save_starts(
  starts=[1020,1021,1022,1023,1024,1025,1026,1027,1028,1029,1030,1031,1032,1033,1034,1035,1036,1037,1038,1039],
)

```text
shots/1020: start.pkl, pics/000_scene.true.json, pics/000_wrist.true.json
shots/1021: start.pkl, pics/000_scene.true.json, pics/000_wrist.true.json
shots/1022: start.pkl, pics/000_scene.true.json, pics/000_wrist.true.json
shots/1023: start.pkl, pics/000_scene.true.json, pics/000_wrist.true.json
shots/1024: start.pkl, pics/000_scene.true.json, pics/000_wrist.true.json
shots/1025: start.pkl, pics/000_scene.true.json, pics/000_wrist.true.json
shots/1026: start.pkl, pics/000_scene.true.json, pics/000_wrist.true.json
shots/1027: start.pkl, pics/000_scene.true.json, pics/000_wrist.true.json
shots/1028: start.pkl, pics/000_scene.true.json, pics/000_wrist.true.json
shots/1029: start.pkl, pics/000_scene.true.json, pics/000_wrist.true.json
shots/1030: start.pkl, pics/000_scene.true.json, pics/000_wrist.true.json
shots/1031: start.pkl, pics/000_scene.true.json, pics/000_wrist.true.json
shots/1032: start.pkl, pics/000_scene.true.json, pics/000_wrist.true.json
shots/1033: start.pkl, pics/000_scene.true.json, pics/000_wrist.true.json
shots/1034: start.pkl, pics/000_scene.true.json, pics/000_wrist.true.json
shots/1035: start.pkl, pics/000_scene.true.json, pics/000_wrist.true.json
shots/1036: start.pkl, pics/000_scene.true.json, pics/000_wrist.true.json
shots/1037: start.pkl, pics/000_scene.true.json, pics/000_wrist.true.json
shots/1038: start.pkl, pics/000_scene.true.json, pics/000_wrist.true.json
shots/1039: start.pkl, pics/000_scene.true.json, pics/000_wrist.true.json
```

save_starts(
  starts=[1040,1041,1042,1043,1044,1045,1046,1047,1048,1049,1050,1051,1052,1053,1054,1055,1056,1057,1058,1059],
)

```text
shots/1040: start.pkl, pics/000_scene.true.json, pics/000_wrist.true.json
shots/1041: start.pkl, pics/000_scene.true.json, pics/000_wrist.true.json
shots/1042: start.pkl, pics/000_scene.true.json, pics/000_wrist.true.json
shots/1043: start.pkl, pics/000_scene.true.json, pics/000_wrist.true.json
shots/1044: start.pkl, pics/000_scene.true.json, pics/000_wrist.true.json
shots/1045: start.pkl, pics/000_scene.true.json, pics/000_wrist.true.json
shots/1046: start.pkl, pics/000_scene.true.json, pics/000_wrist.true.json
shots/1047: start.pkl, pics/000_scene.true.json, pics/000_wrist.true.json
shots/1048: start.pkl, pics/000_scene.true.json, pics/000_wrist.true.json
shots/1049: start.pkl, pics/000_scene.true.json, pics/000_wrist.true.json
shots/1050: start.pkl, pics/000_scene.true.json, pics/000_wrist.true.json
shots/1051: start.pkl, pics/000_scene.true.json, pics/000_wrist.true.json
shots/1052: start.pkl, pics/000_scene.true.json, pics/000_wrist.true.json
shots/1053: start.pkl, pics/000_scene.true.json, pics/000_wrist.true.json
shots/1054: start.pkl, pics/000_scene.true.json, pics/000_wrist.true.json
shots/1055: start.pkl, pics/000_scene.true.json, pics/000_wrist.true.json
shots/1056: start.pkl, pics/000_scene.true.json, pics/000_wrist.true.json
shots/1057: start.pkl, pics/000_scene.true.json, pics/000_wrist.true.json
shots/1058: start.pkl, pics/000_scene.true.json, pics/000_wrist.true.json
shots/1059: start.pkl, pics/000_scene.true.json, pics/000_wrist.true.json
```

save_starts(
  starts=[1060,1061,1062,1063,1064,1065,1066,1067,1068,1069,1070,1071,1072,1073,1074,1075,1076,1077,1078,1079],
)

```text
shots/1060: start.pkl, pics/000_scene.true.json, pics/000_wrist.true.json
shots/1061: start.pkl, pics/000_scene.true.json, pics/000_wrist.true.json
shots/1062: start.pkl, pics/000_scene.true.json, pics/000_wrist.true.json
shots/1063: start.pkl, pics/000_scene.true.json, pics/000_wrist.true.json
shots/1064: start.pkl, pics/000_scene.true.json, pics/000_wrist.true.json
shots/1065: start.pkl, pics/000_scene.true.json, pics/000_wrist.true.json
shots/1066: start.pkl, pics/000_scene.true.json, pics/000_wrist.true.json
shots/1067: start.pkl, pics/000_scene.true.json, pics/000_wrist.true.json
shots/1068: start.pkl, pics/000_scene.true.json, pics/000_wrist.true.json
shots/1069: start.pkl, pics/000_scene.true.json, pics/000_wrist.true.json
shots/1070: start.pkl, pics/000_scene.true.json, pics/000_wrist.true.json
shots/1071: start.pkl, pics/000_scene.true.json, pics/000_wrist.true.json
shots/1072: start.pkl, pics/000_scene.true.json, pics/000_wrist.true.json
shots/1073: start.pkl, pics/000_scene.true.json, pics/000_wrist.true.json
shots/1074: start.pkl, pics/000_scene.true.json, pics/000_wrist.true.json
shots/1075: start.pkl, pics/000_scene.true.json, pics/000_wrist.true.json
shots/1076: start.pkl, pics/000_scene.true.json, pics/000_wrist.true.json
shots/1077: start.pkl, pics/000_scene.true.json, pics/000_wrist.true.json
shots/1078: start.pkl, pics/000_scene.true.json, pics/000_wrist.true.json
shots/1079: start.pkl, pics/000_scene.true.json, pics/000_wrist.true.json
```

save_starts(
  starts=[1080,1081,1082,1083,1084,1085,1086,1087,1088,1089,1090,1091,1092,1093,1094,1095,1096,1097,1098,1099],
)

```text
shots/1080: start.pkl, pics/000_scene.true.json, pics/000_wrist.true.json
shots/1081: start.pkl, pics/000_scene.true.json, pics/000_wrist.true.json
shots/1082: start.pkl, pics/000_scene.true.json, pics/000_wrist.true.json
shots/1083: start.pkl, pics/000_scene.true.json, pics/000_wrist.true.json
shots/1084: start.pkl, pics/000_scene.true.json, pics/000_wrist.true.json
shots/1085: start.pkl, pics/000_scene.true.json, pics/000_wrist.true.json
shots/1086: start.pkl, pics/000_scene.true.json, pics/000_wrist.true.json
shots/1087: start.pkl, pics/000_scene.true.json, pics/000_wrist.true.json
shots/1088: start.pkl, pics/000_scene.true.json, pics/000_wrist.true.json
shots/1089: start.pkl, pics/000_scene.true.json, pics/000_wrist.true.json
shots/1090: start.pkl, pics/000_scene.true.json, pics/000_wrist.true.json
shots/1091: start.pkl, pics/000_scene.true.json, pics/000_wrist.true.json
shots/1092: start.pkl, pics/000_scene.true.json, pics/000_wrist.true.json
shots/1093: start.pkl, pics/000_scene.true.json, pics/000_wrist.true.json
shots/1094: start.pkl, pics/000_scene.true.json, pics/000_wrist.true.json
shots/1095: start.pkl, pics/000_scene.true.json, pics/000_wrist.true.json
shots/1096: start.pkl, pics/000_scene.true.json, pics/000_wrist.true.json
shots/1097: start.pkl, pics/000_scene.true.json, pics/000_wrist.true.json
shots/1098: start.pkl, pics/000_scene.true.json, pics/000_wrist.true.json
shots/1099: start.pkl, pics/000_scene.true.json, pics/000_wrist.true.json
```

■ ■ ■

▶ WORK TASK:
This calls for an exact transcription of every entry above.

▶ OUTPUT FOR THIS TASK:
save_starts(
  starts=[1020,1021,1022,1023,1024,1025,1026,1027,1028,1029,1030,1031,1032,1033,1034,1035,1036,1037,1038,1039],
)

```text
shots/1020: start.pkl, pics/000_scene.true.json, pics/000_wrist.true.json
shots/1021: start.pkl, pics/000_scene.true.json, pics/000_wrist.true.json
shots/1022: start.pkl, pics/000_scene.true.json, pics/000_wrist.true.json
shots/1023: start.pkl, pics/000_scene.true.json, pics/000_wrist.true.json
shots/1024: start.pkl, pics/000_scene.true.json, pics/000_wrist.true.json
shots/1025: start.pkl, pics/000_scene.true.json, pics/000_wrist.true.json
shots/1026: start.pkl, pics/000_scene.true.json, pics/000_wrist.true.json
shots/1027: start.pkl, pics/000_scene.true.json, pics/000_wrist.true.json
shots/1028: start.pkl, pics/000_scene.true.json, pics/000_wrist.true.json
shots/1029: start.pkl, pics/000_scene.true.json, pics/000_wrist.true.json
shots/1030: start.pkl, pics/000_scene.true.json, pics/000_wrist.true.json
shots/1031: start.pkl, pics/000_scene.true.json, pics/000_wrist.true.json
shots/1032: start.pkl, pics/000_scene.true.json, pics/000_wrist.true.json
shots/1033: start.pkl, pics/000_scene.true.json, pics/000_wrist.true.json
shots/1034: start.pkl, pics/000_scene.true.json, pics/000_wrist.true.json
shots/1035: start.pkl, pics/000_scene.true.json, pics/000_wrist.true.json
shots/1036: start.pkl, pics/000_scene.true.json, pics/000_wrist.true.json
shots/1037: start.pkl, pics/000_scene.true.json, pics/000_wrist.true.json
shots/1038: start.pkl, pics/000_scene.true.json, pics/000_wrist.true.json
shots/1039: start.pkl, pics/000_scene.true.json, pics/000_wrist.true.json
```

save_starts(
  starts=[1040,1041,1042,1043,1044,1045,1046,1047,1048,1049,1050,1051,1052,1053,1054,1055,1056,1057,1058,1059],
)

```text
shots/1040: start.pkl, pics/000_scene.true.json, pics/000_wrist.true.json
shots/1041: start.pkl, pics/000_scene.true.json, pics/000_wrist.true.json
shots/1042: start.pkl, pics/000_scene.true.json, pics/000_wrist.true.json
shots/1043: start.pkl, pics/000_scene.true.json, pics/000_wrist.true.json
shots/1044: start.pkl, pics/000_scene.true.json, pics/000_wrist.true.json
shots/1045: start.pkl, pics/000_scene.true.json, pics/000_wrist.true.json
shots/1046: start.pkl, pics/000_scene.true.json, pics/000_wrist.true.json
shots/1047: start.pkl, pics/000_scene.true.json, pics/000_wrist.true.json
shots/1048: start.pkl, pics/000_scene.true.json, pics/000_wrist.true.json
shots/1049: start.pkl, pics/000_scene.true.json, pics/000_wrist.true.json
shots/1050: start.pkl, pics/000_scene.true.json, pics/000_wrist.true.json
shots/1051: start.pkl, pics/000_scene.true.json, pics/000_wrist.true.json
shots/1052: start.pkl, pics/000_scene.true.json, pics/000_wrist.true.json
shots/1053: start.pkl, pics/000_scene.true.json, pics/000_wrist.true.json
shots/1054: start.pkl, pics/000_scene.true.json, pics/000_wrist.true.json
shots/1055: start.pkl, pics/000_scene.true.json, pics/000_wrist.true.json
shots/1056: start.pkl, pics/000_scene.true.json, pics/000_wrist.true.json
shots/1057: start.pkl, pics/000_scene.true.json, pics/000_wrist.true.json
shots/1058: start.pkl, pics/000_scene.true.json, pics/000_wrist.true.json
shots/1059: start.pkl, pics/000_scene.true.json, pics/000_wrist.true.json
```

save_starts(
  starts=[1060,1061,1062,1063,1064,1065,1066,1067,1068,1069,1070,1071,1072,1073,1074,1075,1076,1077,1078,1079],
)

```text
shots/1060: start.pkl, pics/000_scene.true.json, pics/000_wrist.true.json
shots/1061: start.pkl, pics/000_scene.true.json, pics/000_wrist.true.json
shots/1062: start.pkl, pics/000_scene.true.json, pics/000_wrist.true.json
shots/1063: start.pkl, pics/000_scene.true.json, pics/000_wrist.true.json
shots/1064: start.pkl, pics/000_scene.true.json, pics/000_wrist.true.json
shots/1065: start.pkl, pics/000_scene.true.json, pics/000_wrist.true.json
shots/1066: start.pkl, pics/000_scene.true.json, pics/000_wrist.true.json
shots/1067: start.pkl, pics/000_scene.true.json, pics/000_wrist.true.json
shots/1068: start.pkl, pics/000_scene.true.json, pics/000_wrist.true.json
shots/1069: start.pkl, pics/000_scene.true.json, pics/000_wrist.true.json
shots/1070: start.pkl, pics/000_scene.true.json, pics/000_wrist.true.json
shots/1071: start.pkl, pics/000_scene.true.json, pics/000_wrist.true.json
shots/1072: start.pkl, pics/000_scene.true.json, pics/000_wrist.true.json
shots/1073: start.pkl, pics/000_scene.true.json, pics/000_wrist.true.json
shots/1074: start.pkl, pics/000_scene.true.json, pics/000_wrist.true.json
shots/1075: start.pkl, pics/000_scene.true.json, pics/000_wrist.true.json
shots/1076: start.pkl, pics/000_scene.true.json, pics/000_wrist.true.json
shots/1077: start.pkl, pics/000_scene.true.json, pics/000_wrist.true.json
shots/1078: start.pkl, pics/000_scene.true.json, pics/000_wrist.true.json
shots/1079: start.pkl, pics/000_scene.true.json, pics/000_wrist.true.json
```

save_starts(
  starts=[1080,1081,1082,1083,1084,1085,1086,1087,1088,1089,1090,1091,1092,1093,1094,1095,1096,1097,1098,1099],
)

```text
shots/1080: start.pkl, pics/000_scene.true.json, pics/000_wrist.true.json
shots/1081: start.pkl, pics/000_scene.true.json, pics/000_wrist.true.json
shots/1082: start.pkl, pics/000_scene.true.json, pics/000_wrist.true.json
shots/1083: start.pkl, pics/000_scene.true.json, pics/000_wrist.true.json
shots/1084: start.pkl, pics/000_scene.true.json, pics/000_wrist.true.json
shots/1085: start.pkl, pics/000_scene.true.json, pics/000_wrist.true.json
shots/1086: start.pkl, pics/000_scene.true.json, pics/000_wrist.true.json
shots/1087: start.pkl, pics/000_scene.true.json, pics/000_wrist.true.json
shots/1088: start.pkl, pics/000_scene.true.json, pics/000_wrist.true.json
shots/1089: start.pkl, pics/000_scene.true.json, pics/000_wrist.true.json
shots/1090: start.pkl, pics/000_scene.true.json, pics/000_wrist.true.json
shots/1091: start.pkl, pics/000_scene.true.json, pics/000_wrist.true.json
shots/1092: start.pkl, pics/000_scene.true.json, pics/000_wrist.true.json
shots/1093: start.pkl, pics/000_scene.true.json, pics/000_wrist.true.json
shots/1094: start.pkl, pics/000_scene.true.json, pics/000_wrist.true.json
shots/1095: start.pkl, pics/000_scene.true.json, pics/000_wrist.true.json
shots/1096: start.pkl, pics/000_scene.true.json, pics/000_wrist.true.json
shots/1097: start.pkl, pics/000_scene.true.json, pics/000_wrist.true.json
shots/1098: start.pkl, pics/000_scene.true.json, pics/000_wrist.true.json
shots/1099: start.pkl, pics/000_scene.true.json, pics/000_wrist.true.json
```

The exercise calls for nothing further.